Controlling changes to attention logits
Ben Anson, Laurence Aitchison
TL;DR
This work targets stability during transformer pretraining by constraining changes in attention logits rather than their magnitudes. It introduces QuacK, a method that assigns parameter-dependent learning rates $\\eta_Q \\propto \\|\\mathbf{W}_K\\|^{-1}$ and $\\eta_K \\propto \\|\\mathbf{W}_Q\\|^{-1}$ to bound logit updates, supported by a lemma showing the worst-case logit change is bounded independently of weight size. Empirically, QuacK enables higher base learning rates, matches QK norm stability in standard MHA, and outperforms alternatives like QK clip in the MLA setting, while being cheaper and more widely applicable.
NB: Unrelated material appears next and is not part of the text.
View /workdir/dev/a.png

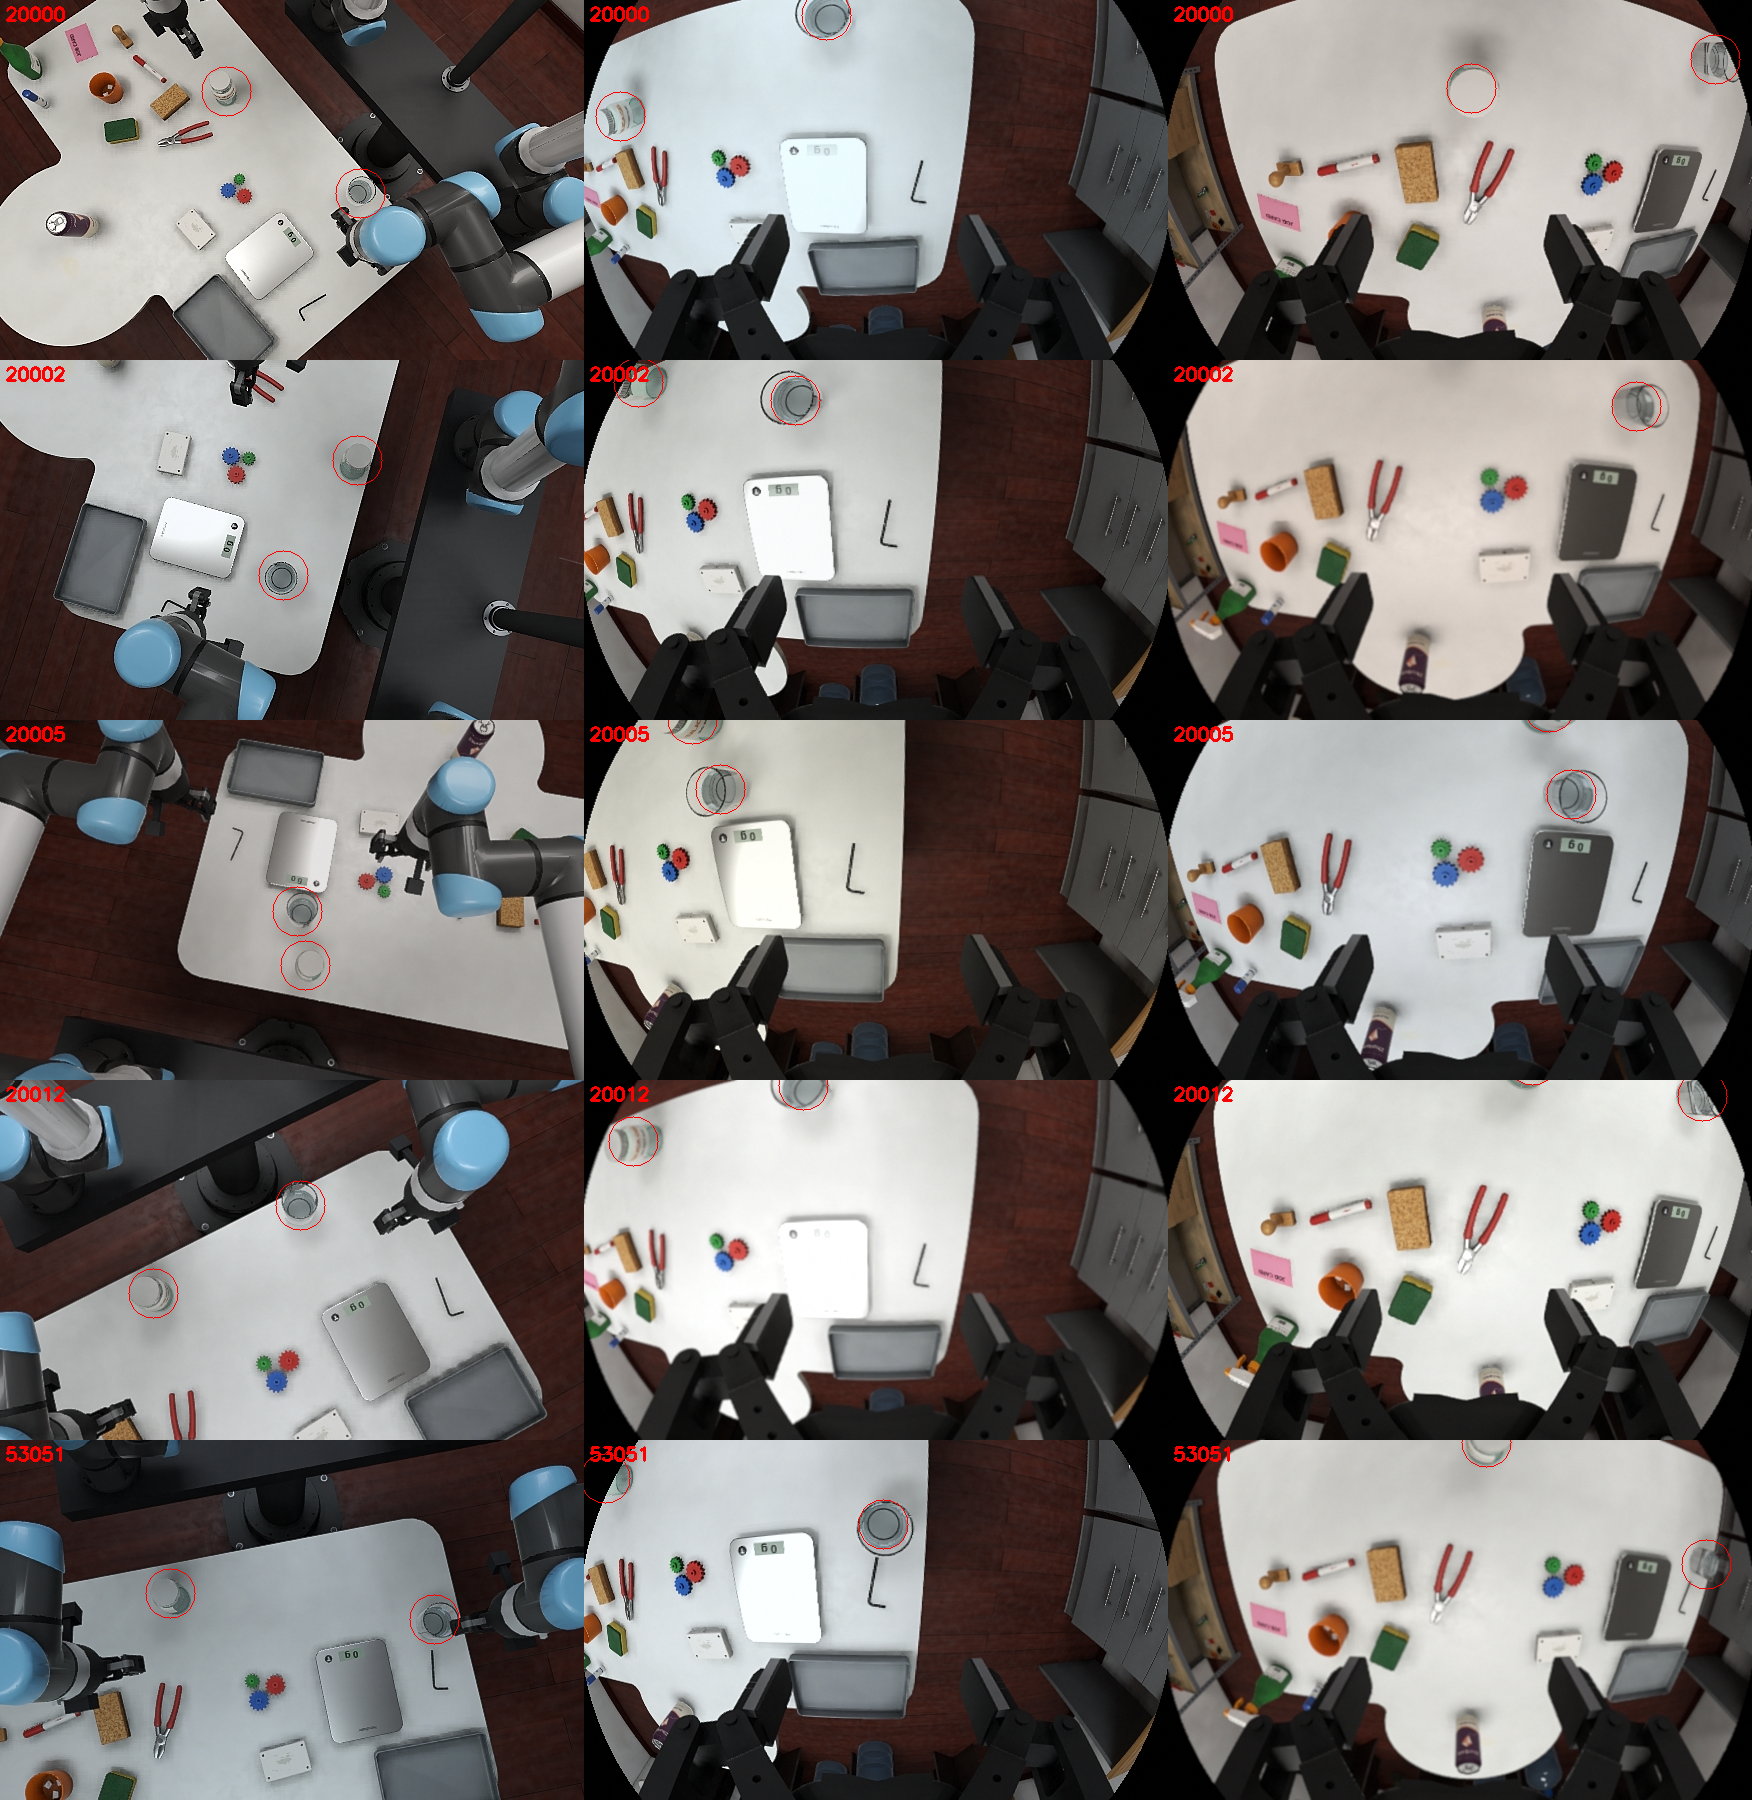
This offers a practical, normalization-free path to stable, scalable transformer pretraining, especially for architectures that use MLA.
Abstract
Stability of neural network weights is critical when training transformer models. The query and key weights are particularly problematic, as they tend to grow large without any intervention. Applying normalization to queries and keys, known as `QK norm', fixes stability issues in practice, but is not always applicable. For example, QK norm is not compatible with Multi Latent Attention (MLA) because QK norm requires full materialization of queries and keys during inference, which is not done in MLA. In this paper we suggest that controlling the changes to logits is important for stability. We show that these changes are controllable by assigning parameter-dependent learning rates to the query and key weights. We find that our cheap intervention allows us to increase the base learning rate of the network, outperform other methods in the MLA setting, and achieve performance competitive with QK norm when using Multi-head Attention.